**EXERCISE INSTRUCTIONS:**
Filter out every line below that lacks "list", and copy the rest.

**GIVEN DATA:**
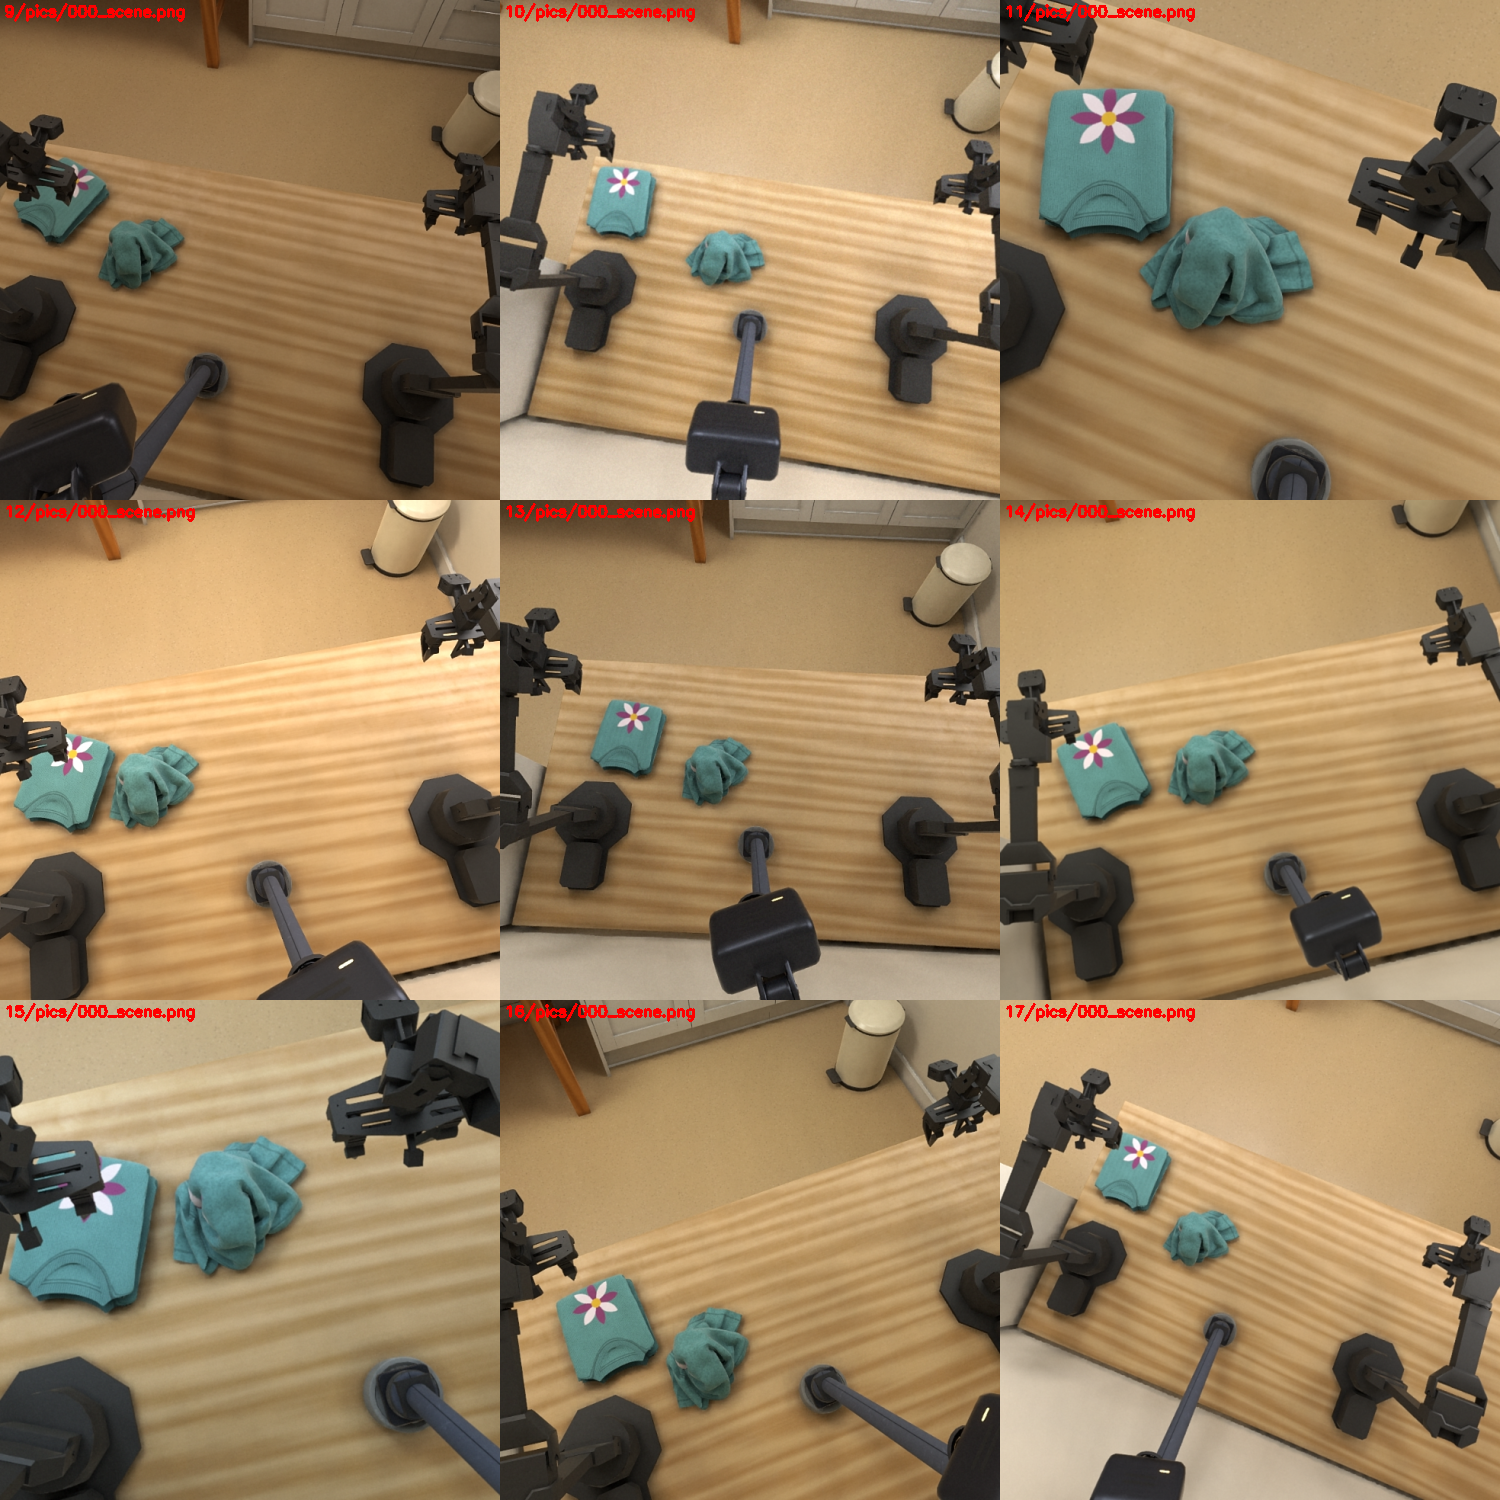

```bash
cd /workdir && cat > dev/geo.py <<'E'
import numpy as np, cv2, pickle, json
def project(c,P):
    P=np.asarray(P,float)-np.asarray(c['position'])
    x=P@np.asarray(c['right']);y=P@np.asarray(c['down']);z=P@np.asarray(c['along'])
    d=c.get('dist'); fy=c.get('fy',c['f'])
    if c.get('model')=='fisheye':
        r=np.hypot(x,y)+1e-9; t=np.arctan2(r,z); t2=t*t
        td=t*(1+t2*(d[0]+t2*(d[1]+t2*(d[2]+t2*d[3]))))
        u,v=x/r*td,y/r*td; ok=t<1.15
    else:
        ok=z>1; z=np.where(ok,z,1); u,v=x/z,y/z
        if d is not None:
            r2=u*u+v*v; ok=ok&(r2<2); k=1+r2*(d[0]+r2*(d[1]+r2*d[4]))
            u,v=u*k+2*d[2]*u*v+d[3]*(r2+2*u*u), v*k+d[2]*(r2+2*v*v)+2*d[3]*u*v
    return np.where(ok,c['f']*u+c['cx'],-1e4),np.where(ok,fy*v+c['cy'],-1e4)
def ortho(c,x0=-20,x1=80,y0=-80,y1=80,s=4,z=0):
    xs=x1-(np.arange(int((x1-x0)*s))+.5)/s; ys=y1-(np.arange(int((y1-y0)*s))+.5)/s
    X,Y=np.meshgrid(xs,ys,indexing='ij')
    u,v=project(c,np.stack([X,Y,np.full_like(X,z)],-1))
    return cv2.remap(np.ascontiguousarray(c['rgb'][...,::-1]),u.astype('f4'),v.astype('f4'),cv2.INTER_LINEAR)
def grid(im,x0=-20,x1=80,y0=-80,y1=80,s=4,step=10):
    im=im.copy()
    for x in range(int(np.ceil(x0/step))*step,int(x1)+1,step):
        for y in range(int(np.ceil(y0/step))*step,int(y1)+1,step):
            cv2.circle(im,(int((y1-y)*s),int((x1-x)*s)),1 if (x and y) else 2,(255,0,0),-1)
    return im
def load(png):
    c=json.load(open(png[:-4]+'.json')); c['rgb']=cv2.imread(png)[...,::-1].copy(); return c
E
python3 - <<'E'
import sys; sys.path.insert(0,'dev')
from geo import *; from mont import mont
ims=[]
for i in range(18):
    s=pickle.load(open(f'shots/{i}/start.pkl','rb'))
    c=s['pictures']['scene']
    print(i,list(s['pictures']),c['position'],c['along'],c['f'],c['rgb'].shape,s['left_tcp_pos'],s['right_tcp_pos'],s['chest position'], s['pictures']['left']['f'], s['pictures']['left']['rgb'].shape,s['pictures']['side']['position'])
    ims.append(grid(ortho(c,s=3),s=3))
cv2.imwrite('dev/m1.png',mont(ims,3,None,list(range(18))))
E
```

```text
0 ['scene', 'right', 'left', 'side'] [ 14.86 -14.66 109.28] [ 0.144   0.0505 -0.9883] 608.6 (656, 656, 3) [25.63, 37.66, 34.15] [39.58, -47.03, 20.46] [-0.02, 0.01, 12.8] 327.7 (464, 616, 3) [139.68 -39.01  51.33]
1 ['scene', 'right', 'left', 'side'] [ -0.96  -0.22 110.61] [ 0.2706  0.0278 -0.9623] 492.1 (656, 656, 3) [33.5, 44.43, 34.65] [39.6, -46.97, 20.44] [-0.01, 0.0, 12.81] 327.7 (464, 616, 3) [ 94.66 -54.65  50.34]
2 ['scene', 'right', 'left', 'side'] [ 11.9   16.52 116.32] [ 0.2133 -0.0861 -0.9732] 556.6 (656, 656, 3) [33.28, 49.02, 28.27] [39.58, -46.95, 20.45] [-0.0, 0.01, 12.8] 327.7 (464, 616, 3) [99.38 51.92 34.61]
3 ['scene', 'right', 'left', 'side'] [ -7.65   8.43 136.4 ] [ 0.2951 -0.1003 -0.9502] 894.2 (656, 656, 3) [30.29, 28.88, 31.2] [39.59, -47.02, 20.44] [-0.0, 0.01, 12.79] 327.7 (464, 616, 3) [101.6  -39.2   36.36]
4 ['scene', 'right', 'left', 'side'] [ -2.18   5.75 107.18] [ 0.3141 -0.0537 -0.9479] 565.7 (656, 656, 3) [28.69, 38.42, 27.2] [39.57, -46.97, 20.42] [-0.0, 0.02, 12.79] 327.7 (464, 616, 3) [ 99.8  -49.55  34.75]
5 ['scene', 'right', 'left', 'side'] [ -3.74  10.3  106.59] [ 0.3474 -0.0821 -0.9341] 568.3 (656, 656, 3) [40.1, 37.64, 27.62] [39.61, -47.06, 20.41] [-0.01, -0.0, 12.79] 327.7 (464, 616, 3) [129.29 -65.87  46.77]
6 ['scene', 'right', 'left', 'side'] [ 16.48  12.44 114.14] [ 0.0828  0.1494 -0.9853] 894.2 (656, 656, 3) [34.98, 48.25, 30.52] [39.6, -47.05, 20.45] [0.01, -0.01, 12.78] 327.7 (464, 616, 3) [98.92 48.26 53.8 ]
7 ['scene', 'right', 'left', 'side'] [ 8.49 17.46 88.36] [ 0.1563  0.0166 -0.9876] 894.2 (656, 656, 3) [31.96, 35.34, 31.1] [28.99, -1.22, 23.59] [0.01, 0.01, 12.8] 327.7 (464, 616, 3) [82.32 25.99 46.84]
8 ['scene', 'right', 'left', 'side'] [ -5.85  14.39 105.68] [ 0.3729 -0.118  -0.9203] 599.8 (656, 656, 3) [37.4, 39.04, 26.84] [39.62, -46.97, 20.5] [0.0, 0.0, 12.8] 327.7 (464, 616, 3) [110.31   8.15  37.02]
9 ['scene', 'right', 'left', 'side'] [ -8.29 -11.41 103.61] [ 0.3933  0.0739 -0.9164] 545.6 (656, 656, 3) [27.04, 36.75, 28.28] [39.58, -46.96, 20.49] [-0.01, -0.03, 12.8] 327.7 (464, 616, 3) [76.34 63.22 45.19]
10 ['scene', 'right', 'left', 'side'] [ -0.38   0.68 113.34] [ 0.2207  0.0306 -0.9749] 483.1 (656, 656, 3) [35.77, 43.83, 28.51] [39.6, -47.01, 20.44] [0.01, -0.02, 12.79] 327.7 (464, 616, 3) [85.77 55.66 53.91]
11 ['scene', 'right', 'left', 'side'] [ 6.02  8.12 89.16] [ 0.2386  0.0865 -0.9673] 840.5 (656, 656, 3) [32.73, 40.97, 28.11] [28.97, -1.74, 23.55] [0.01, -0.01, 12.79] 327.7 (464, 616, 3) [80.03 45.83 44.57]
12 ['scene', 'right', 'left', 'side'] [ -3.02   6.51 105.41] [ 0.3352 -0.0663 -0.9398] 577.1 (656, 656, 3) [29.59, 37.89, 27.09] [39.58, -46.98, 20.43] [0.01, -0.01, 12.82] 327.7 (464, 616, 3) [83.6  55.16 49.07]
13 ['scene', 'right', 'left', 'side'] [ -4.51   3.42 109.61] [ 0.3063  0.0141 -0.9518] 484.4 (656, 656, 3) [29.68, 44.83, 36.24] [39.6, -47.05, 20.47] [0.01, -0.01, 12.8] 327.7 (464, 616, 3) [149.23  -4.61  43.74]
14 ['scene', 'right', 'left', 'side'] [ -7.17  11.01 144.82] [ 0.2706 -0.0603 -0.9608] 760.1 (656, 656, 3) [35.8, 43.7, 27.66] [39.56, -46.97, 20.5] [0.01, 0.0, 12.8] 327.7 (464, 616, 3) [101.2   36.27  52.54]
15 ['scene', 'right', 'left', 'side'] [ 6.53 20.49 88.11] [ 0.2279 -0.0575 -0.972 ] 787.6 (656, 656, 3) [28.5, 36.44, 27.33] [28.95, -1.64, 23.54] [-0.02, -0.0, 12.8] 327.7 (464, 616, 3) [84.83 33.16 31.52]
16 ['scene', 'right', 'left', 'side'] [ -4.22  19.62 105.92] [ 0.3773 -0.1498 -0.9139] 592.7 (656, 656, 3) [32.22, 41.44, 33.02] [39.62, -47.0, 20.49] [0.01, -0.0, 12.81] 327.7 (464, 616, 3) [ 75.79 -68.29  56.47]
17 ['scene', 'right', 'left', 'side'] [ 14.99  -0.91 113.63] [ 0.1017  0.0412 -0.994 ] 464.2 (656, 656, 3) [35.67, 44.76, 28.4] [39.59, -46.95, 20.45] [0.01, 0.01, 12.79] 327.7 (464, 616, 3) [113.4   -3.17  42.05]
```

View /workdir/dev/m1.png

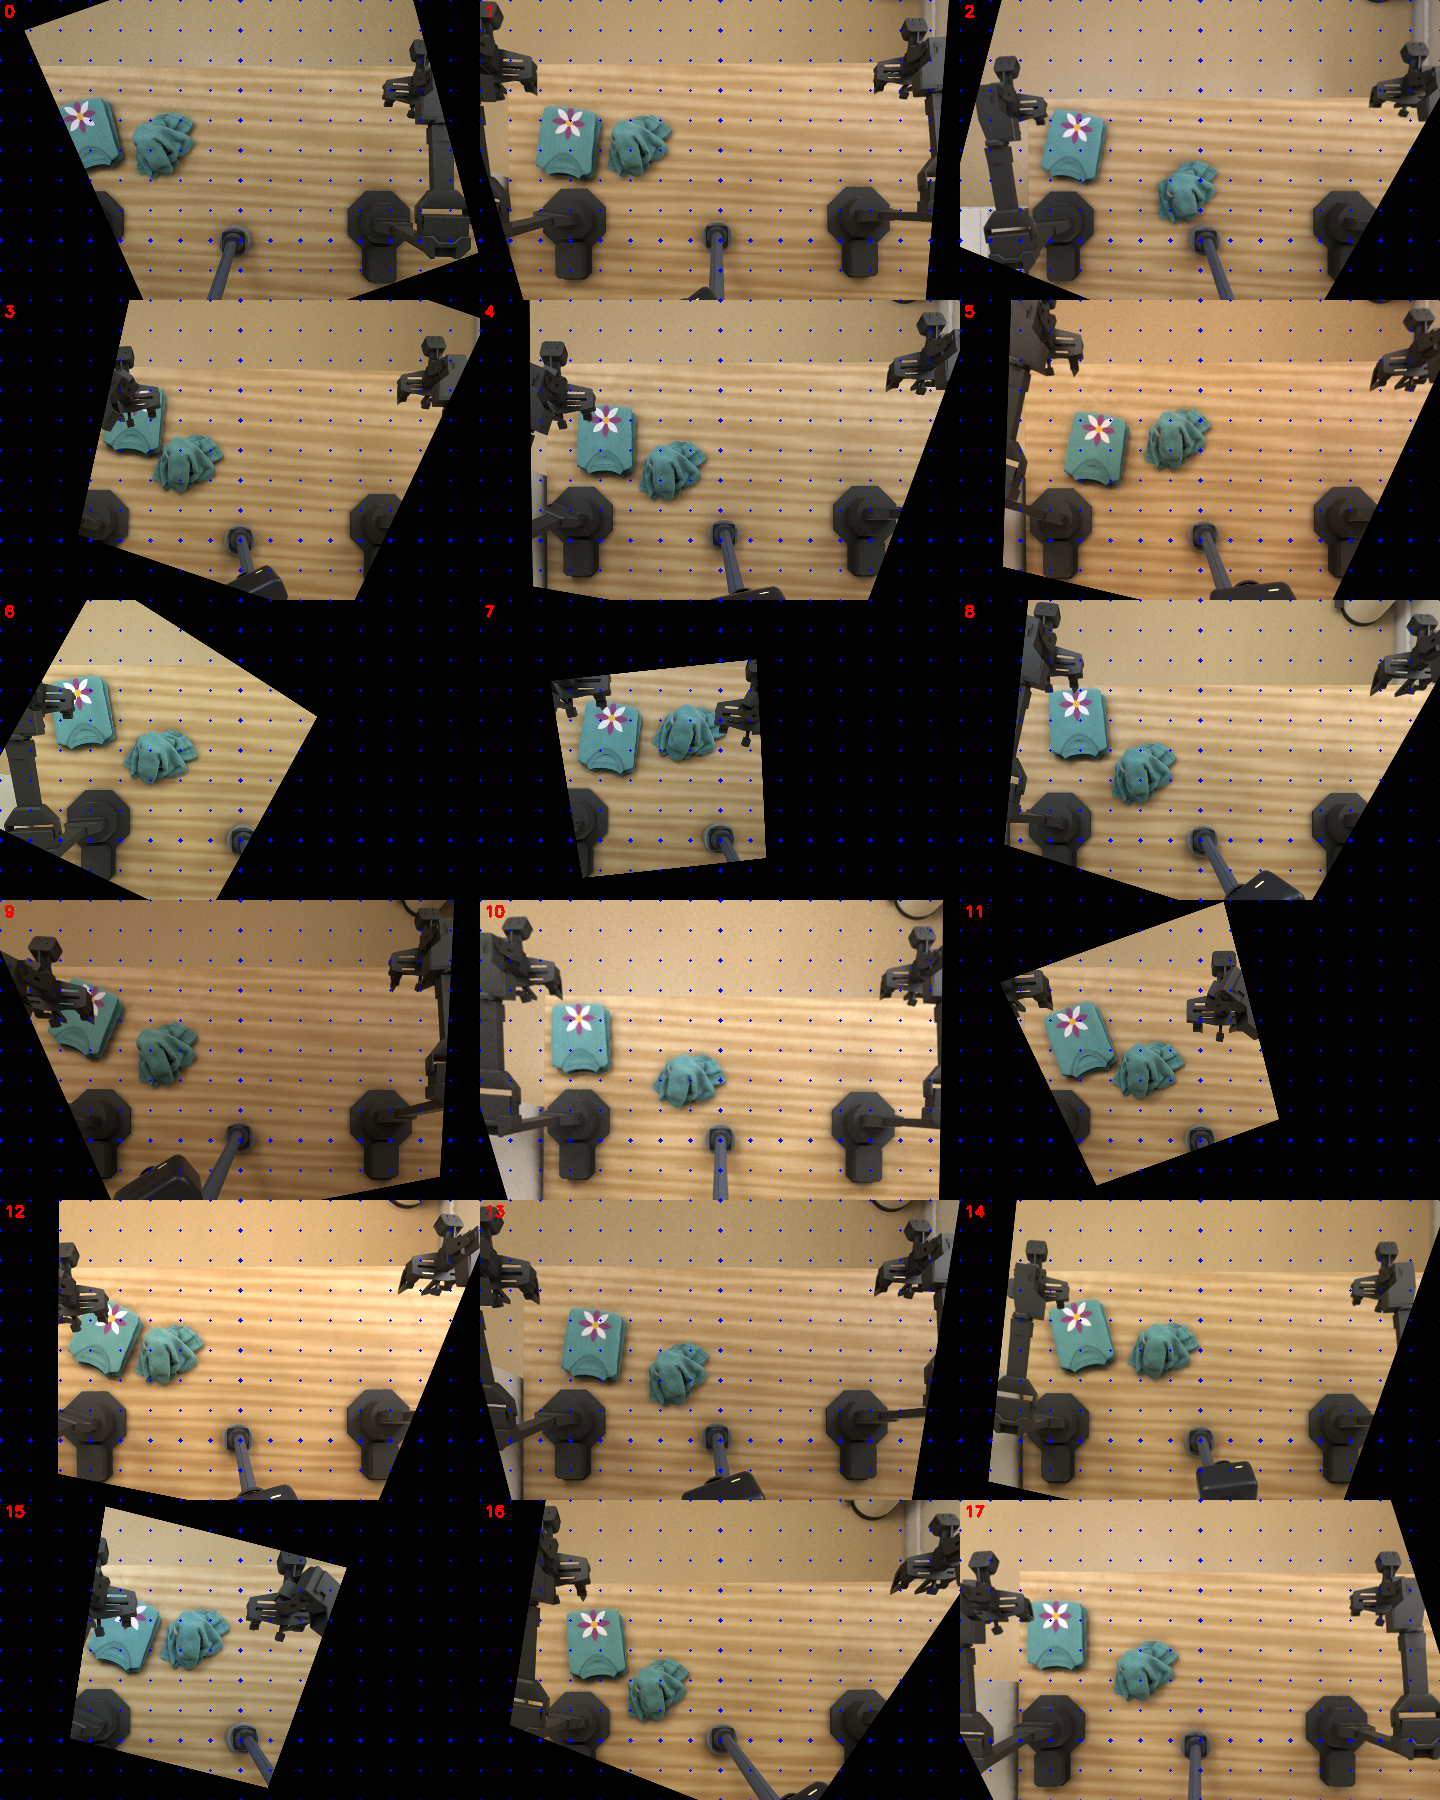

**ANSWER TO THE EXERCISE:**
    print(i,list(s['pictures']),c['position'],c['along'],c['f'],c['rgb'].shape,s['left_tcp_pos'],s['right_tcp_pos'],s['chest position'], s['pictures']['left']['f'], s['pictures']['left']['rgb'].shape,s['pictures']['side']['position'])
cv2.imwrite('dev/m1.png',mont(ims,3,None,list(range(18))))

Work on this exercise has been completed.